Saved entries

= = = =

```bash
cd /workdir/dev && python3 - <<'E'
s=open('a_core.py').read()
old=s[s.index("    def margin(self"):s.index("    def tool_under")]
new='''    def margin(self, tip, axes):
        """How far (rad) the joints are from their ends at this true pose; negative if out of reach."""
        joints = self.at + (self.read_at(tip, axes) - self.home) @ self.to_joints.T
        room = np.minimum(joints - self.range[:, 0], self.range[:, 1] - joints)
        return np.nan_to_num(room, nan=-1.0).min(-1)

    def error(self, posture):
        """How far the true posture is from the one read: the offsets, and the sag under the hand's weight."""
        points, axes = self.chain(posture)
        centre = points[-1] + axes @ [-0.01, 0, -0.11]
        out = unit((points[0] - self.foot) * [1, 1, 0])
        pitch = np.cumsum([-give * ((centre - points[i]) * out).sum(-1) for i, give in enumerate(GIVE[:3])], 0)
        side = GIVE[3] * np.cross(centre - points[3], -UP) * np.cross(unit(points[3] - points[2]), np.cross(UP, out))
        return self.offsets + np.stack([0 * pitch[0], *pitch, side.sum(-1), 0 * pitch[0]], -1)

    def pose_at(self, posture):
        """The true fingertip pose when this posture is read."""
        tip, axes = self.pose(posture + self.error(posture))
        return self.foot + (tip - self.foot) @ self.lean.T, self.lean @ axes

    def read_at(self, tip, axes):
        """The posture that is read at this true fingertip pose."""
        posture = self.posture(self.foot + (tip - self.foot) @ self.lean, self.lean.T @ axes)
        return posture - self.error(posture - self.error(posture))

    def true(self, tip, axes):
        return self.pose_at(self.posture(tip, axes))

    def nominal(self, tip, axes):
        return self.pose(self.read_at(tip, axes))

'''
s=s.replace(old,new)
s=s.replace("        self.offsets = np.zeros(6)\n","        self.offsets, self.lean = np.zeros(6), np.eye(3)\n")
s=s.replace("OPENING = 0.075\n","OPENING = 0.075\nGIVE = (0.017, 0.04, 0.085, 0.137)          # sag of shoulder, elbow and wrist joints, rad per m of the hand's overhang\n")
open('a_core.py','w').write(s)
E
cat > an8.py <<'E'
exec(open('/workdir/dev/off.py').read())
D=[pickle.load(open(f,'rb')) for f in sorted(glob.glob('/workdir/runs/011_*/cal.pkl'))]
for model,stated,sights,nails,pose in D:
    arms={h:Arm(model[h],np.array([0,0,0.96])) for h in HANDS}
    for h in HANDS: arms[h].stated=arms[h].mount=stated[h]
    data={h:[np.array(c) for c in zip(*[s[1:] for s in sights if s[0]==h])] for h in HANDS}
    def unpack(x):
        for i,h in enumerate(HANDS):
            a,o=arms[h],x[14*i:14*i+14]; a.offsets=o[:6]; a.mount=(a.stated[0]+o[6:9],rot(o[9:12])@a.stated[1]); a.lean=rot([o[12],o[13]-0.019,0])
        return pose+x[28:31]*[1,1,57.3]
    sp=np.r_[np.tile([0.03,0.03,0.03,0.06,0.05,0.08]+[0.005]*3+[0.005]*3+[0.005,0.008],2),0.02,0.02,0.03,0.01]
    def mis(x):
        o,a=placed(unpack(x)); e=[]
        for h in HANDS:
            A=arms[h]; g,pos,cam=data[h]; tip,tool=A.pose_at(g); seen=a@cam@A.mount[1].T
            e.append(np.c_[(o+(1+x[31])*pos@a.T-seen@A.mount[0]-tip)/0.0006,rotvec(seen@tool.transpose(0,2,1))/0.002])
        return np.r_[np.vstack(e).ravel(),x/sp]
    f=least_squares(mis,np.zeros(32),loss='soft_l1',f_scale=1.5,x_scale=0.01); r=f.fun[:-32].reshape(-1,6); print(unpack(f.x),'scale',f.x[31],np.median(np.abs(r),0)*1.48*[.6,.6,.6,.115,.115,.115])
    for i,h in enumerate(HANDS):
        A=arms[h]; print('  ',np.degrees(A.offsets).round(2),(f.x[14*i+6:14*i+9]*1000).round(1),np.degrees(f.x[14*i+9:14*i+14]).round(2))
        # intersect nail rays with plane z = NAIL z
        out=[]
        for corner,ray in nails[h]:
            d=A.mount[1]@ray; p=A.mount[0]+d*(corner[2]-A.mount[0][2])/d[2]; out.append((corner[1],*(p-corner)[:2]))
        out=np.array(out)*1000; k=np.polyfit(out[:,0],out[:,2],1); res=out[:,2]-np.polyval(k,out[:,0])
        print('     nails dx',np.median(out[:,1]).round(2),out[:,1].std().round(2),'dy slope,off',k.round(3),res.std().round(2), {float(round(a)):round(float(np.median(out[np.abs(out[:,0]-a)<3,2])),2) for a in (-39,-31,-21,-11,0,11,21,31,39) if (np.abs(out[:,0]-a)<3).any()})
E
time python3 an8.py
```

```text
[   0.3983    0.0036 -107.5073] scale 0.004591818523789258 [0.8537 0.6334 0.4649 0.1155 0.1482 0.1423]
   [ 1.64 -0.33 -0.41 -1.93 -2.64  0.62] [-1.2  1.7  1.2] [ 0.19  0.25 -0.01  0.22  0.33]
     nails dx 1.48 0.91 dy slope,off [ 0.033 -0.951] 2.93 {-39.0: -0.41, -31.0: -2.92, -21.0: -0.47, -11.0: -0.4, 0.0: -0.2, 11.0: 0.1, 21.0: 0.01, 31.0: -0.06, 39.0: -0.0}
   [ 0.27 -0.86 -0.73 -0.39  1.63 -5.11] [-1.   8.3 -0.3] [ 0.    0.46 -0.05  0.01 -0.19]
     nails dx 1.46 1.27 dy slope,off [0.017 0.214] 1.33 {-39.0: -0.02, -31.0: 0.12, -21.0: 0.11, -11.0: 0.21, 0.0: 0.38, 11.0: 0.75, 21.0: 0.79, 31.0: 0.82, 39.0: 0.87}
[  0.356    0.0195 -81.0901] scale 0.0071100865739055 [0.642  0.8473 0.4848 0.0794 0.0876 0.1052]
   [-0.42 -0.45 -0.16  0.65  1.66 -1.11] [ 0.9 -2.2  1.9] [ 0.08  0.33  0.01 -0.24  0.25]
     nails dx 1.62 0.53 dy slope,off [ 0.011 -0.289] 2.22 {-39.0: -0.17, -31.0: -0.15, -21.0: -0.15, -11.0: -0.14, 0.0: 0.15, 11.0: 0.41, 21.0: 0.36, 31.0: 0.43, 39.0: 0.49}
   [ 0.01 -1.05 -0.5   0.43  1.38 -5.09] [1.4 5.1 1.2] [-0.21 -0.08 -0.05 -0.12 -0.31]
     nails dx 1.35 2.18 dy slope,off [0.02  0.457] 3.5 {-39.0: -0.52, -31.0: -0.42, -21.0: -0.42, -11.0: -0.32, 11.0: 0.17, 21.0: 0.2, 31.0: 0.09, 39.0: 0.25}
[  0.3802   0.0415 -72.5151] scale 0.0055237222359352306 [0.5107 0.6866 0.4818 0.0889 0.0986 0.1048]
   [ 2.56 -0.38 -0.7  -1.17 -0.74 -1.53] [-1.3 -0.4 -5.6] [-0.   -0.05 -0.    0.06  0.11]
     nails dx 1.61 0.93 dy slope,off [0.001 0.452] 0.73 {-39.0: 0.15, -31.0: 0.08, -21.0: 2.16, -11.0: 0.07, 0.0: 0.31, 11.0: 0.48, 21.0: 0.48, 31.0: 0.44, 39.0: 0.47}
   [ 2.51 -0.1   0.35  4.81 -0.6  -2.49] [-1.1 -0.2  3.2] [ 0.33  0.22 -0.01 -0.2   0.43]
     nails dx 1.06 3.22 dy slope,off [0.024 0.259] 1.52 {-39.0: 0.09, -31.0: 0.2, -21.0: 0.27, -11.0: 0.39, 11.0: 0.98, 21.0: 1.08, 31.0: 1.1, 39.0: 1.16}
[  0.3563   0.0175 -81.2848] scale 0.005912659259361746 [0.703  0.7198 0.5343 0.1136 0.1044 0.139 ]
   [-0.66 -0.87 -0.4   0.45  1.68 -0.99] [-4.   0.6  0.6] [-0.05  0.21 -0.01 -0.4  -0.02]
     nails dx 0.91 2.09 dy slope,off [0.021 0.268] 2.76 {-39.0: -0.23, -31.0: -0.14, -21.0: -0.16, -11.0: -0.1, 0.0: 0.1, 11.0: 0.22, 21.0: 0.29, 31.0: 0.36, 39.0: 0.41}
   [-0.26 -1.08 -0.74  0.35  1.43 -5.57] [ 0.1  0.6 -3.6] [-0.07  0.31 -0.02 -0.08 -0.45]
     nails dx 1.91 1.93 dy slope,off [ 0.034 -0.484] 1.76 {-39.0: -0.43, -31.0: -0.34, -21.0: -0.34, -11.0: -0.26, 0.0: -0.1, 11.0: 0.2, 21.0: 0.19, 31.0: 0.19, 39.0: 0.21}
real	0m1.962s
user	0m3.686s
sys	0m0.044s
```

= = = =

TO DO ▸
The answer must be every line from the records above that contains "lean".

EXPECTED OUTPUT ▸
        return self.foot + (tip - self.foot) @ self.lean.T, self.lean @ axes
        posture = self.posture(self.foot + (tip - self.foot) @ self.lean, self.lean.T @ axes)
s=s.replace("        self.offsets = np.zeros(6)\n","        self.offsets, self.lean = np.zeros(6), np.eye(3)\n")
            a,o=arms[h],x[14*i:14*i+14]; a.offsets=o[:6]; a.mount=(a.stated[0]+o[6:9],rot(o[9:12])@a.stated[1]); a.lean=rot([o[12],o[13]-0.019,0])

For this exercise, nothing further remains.